Большой проблемой стало воспрепятствовать эвакуированным вернуться назад, в Згу, к чему многие очень стремились. Поэтому и здания, и весь периметр Каймы тщательно охранялся. Встал вопрос… о принятии радикальных мер, которые смогли бы…
Взгляд учёной дамы тускнел – терялся. Речь утратила прежний напор. – Наверное, об этом лучше расскажут более компетентные господа.

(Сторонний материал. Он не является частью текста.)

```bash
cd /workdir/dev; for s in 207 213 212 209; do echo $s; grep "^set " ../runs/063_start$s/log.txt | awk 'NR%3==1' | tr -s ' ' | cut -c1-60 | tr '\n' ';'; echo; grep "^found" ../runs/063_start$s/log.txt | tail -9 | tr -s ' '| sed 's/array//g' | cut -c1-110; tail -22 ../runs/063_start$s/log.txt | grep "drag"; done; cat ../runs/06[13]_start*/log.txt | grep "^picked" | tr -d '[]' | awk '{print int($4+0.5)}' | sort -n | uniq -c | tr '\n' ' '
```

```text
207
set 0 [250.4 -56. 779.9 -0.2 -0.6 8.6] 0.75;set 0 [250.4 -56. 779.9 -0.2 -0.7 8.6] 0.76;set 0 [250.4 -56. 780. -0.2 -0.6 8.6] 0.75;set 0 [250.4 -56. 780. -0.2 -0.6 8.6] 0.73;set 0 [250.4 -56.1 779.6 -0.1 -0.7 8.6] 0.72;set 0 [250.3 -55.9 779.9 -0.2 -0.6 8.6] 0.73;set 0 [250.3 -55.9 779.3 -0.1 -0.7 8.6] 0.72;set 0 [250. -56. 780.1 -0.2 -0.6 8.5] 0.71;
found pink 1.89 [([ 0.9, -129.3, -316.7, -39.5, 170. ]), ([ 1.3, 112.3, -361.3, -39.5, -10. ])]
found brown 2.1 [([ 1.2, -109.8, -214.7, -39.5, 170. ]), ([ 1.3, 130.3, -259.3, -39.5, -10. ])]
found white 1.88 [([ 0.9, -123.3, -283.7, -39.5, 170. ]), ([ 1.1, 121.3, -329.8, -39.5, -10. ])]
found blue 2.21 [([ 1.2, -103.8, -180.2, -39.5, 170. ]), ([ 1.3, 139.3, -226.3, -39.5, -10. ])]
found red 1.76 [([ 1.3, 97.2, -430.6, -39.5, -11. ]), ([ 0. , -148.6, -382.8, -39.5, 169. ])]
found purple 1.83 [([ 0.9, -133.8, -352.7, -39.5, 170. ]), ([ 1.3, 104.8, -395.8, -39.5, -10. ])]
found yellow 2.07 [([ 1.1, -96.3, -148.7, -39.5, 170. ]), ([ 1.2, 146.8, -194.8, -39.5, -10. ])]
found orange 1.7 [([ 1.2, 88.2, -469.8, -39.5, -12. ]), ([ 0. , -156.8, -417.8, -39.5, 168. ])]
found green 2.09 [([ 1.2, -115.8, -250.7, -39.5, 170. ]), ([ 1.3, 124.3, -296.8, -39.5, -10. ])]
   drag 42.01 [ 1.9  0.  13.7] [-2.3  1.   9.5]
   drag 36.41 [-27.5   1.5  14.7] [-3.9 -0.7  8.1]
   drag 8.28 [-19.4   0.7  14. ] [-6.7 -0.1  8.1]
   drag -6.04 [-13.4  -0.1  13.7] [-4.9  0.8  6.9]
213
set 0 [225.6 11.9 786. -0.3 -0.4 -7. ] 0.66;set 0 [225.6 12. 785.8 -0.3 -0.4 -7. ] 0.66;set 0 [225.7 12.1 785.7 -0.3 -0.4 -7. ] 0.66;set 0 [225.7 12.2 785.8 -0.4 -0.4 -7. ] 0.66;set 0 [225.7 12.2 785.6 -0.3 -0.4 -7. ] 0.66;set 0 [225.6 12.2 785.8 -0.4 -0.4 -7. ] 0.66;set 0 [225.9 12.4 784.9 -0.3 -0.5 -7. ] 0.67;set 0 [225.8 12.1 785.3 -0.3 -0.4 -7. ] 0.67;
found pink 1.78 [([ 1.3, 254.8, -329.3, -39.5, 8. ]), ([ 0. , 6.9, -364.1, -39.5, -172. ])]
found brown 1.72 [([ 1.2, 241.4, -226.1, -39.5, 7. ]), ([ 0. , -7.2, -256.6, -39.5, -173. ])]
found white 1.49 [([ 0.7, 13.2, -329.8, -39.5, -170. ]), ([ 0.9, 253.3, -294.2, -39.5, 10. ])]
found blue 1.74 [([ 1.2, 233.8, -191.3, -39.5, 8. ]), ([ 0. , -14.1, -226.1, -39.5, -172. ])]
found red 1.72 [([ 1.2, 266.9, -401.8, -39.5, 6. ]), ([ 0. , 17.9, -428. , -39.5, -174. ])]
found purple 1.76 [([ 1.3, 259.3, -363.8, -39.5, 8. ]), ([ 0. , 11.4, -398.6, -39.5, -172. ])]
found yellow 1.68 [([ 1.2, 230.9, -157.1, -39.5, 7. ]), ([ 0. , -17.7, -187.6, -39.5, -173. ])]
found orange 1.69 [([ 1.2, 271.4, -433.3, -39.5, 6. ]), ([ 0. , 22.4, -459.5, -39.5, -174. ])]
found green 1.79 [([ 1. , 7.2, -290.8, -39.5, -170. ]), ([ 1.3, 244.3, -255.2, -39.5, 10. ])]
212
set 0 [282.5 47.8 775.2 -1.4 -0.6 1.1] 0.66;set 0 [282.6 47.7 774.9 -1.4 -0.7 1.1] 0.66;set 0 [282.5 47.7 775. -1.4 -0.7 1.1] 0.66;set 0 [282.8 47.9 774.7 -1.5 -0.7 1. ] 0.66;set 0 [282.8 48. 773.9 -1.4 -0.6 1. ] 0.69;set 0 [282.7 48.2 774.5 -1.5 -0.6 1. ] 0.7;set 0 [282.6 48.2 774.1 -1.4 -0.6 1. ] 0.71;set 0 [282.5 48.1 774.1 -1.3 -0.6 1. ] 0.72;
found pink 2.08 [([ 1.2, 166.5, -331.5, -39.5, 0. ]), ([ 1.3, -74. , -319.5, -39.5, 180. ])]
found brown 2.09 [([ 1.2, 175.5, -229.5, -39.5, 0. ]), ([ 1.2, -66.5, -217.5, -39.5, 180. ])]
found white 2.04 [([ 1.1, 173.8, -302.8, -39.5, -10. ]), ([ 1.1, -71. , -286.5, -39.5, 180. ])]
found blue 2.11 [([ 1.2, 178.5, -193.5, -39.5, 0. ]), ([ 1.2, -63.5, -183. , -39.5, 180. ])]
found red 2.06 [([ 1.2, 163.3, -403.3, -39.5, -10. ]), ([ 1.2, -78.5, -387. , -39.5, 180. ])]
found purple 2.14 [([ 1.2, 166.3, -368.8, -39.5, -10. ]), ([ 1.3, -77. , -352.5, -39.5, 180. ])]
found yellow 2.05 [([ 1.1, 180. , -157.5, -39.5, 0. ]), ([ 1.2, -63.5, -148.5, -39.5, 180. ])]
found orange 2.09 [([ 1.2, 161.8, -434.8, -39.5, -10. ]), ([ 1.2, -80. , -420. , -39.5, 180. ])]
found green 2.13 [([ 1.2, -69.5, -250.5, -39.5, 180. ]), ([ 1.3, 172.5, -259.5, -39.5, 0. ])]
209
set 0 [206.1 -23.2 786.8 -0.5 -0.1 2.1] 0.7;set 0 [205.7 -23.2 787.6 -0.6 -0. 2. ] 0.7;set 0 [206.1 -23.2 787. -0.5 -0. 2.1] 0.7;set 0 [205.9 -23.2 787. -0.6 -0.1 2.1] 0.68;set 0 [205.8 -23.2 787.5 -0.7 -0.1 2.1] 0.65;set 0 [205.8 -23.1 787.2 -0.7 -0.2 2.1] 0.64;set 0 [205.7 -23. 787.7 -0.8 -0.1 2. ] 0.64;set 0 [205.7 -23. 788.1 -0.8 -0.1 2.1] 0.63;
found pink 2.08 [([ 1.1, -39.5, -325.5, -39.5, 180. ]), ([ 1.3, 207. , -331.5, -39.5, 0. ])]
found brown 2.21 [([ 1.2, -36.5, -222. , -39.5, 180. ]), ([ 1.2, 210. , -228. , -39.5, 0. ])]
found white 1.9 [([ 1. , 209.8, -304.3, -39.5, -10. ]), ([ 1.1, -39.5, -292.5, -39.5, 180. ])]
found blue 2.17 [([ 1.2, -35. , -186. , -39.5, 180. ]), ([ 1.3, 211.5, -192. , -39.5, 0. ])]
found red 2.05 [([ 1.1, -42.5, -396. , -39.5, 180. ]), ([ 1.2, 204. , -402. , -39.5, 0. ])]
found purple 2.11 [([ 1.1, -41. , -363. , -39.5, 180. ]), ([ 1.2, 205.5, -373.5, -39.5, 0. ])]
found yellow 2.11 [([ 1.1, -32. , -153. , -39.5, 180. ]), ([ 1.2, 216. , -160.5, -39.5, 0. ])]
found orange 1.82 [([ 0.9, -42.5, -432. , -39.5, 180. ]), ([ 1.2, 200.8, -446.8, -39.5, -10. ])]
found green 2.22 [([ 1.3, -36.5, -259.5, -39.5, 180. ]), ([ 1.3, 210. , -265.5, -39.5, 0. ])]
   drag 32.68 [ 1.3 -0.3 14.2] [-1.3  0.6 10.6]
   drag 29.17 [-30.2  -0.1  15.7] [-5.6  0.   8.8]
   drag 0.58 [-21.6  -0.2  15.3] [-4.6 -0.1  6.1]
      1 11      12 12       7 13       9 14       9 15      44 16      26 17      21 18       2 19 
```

– Не в компетенции дело, – строго сказал генерал Паслён, – Компетенции нам друг у друга не занимать. Конкретнее? Да. Встал вопрос. И не решать его было нельзя. И не амбиции наши, как, вероятно, вы думаете. И не карьеры и не личные выгоды – смею уверить. Плевали мы на выгоды, на карьеры. Когда дело принимает такой оборот. Судите сами – около пяти тысяч человек, выведенных из строя, не поддающихся лечению, оголтело рвущихся назад в Згу, к этому проклятому Стволу, откуда исходят эти проклятые излучения. Они не задерживаются ничем, ни слоем земли, ни бетоном, ни свинцовыми экранами. Они действуют на большой территории и зона действия их увеличивается, и интенсивность их возрастает, они превращают людей в параноиков, в задумчивых безвольных идиотов.
– Не совсем так, – возразила Муравьёва, – Категории психиатрии в данном случае не…
– В безвольных идиотов! Которые любыми ухищрениями пытаются вырваться из-под стражи, вернуться назад. Чтобы стать ещё большими идиотами. Вся территория за Каймой брошена без надзора. И границы Каймы раздвигаются. Что происходит? Что произойдёт? Уж, наверное, ничего хорошего.
– А вы спросили тогда хотя бы у одного из нас, згинцев, сподобных? Что происходит? Что надо делать? Чего не надо делать? – остро взблеснула глазами Вела, слишком остро, я снова взял в ладонь, слегка сжал её пальцы – «спокойней, спокойней», – Вы вспомнили о нас сейчас, когда сделано то, чего не только нельзя было делать, о чём нельзя было даже думать.
– Сподобные – несподобные… – озабоченно проговорила Муравьёва, – В этом аспекте мы не обследовали згинцев. Здесь наше упущение. Хотя мы предполагали, что имеются таковые.
– Для нас вообще непостижимо, – сказал я, – Как можно исследовать явление, причём столь крупномасштабное, без участников этого явления? Как можно изучить феномен Зги без самих згинцев?
– Мы работали, общались с некоторыми згинцами, – ответила Муравьёва, – С оставшимися, в основном пожилого возраста. Но, честно говоря, от них было мало проку.
– Ладно, – заключил я, – Было – не было. Можно – нельзя. Что теперь рассуждать. Итак, вы решили взорвать в Стволе атомный заряд, чтобы погасить излучения. Клин клином, что называется, да?
– Вначале мы хотели взорвать обычный заряд, и полностью заблокировать Ствол, соединяющий объект с поверхностью, – объяснил генерал Ниткин, – Но наблюдения показали, что даже тысячеметровый слой земли не является большим препятствием для излучений. Потом возникла идея произвести в Стволе закрытый взрыв небольшого ядерного устройства, направив его ударную волну и радиационное излучение вниз, на объект. Поскольку объект нематериален, разрушить его было нельзя. Но радиация, световой удар и температура должны были воздействовать на излучения объекта и полностью их нейтрализовать. Очень непросто было получить разрешение на это. Мы получили. Ситуация была чрезвычайной, угрожающей, и других мер защиты у нас не было. Специалисты провели расчёты и подобрали необходимый по мощности заряд.
– Расчёты? – удивилась Вела, – Вы умудрились рассчитать неисследованный нематериальный объект, не имея представления о его природе?
– Расчёты априорные, вероятностные, – неохотно процедила Муравьёва, – По гипотетической модели. Не все были согласны с расчётами. И вообще, с этой идеей.
– Ну и что потом, после взрыва?
– Сразу после взрыва закрылась Кайма, – ответил Паслён, – Стала непрозрачно белой и непроницаемой для людей и техники.